In Seattle, Starbucks organizer Sarah Pappin, 31, said that she’s been in contact with unionizing Verizon retail workers.

“We all kick around between the same crappy retail jobs,” Pappin said. “This is the moment where we’ve all realized that it actually kind of sucks everywhere, so let’s just make a stand at one place and prove it.”

In early May, Starbucks said it would hike wages for tenured workers, double training for new employees and add a tipping feature to credit and debit card transactions. However, it said it won’t offer the enhanced benefits to workers at the more than 50 company-owned cafes that have voted to unionize.

“We’re seeing social justice combined with worker justice, and it’s not only catching fire but it’s getting results,” Pearce said.

Richard Bensinger, a union organizer with Starbucks Workers United and a former organizing director of the AFL-CIO believes most of the pro-union workers are in their early 20s, prompting him they are part of a “Gen U” for unions. According to Gallup data from 2021, young adults ages 18 to 34 approve of unions at a rate of 77%.

These younger workforces see each other’s victories as inspiration for their own, experts said.

Kutch and Pearce gave the example of the Google Walkout, which she said “was an important moment not just for the tech sector but for the history of the labor movement.”

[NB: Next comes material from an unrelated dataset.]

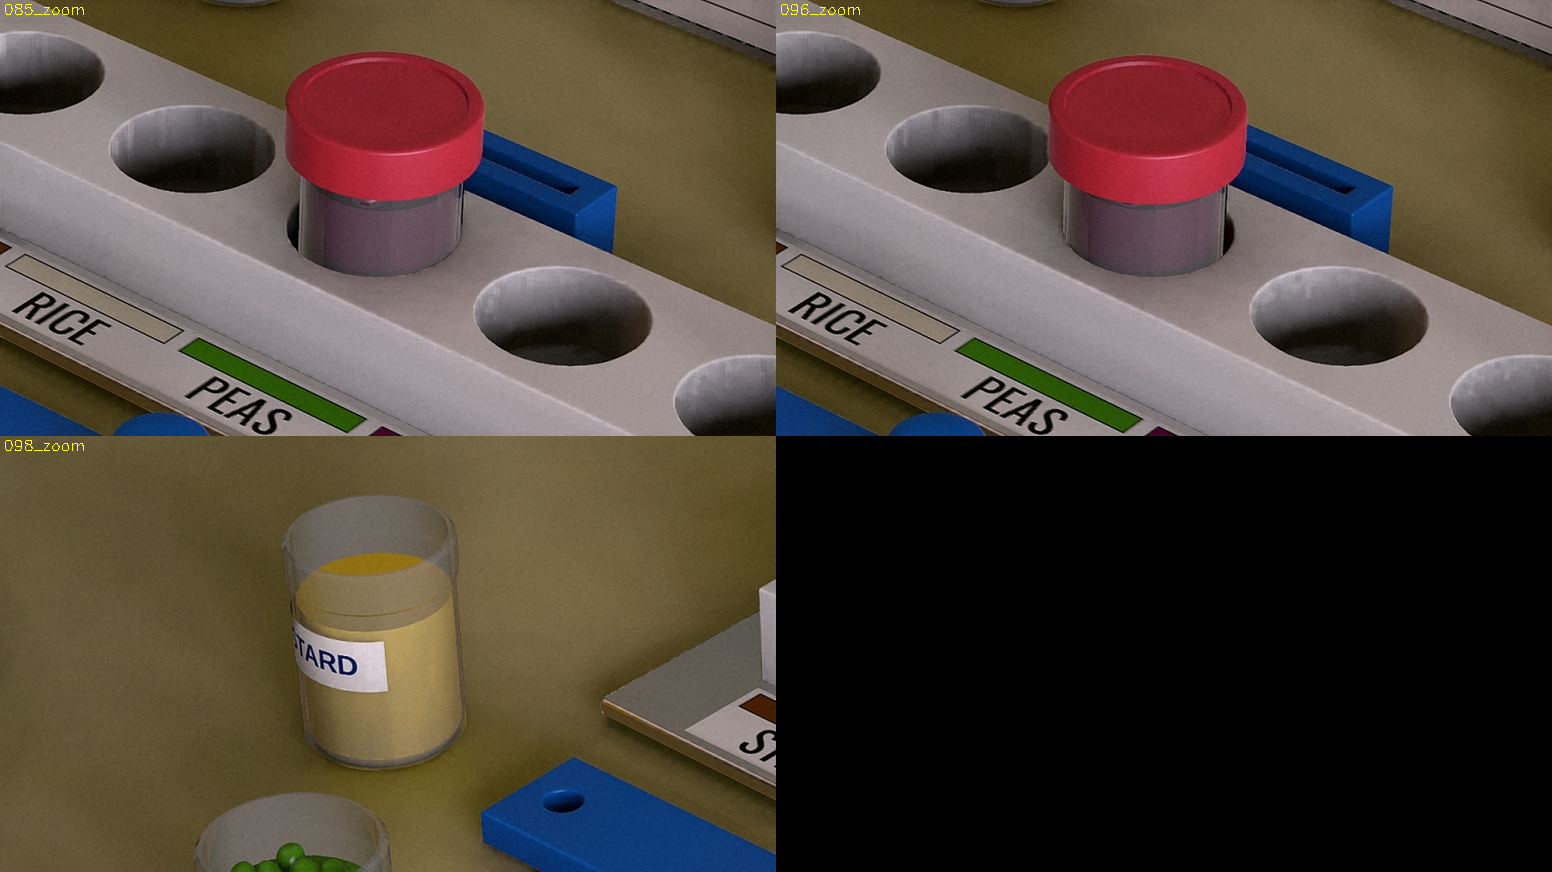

In Nov. 2018, thousands of Google employees in more than 20 offices around the world staged walk-outs to protest an explosive New York Times report that detailed how Google shielded executives accused of sexual misconduct, either by keeping them on staff or allowing them amicable departures. Organizers described it as “a workplace culture that’s not working for everyone,” and listed several demands. Some of them ended up becoming California law, while others were incorporated into a settlement with shareholders who had sued the company over its handling of the incidents.

It showed that employees from a large corporation could organize by way of internal chatter, spreadsheets and emails — in a matter of days, Kutch said, adding that many people saw the images through social media.

“Shouting out in the park about the injustices or holding up a banner in front of a facility has a whole lot more effect when it’s on the internet,” Pearce said. 

CNBC’s Annie Palmer also contributed to this report.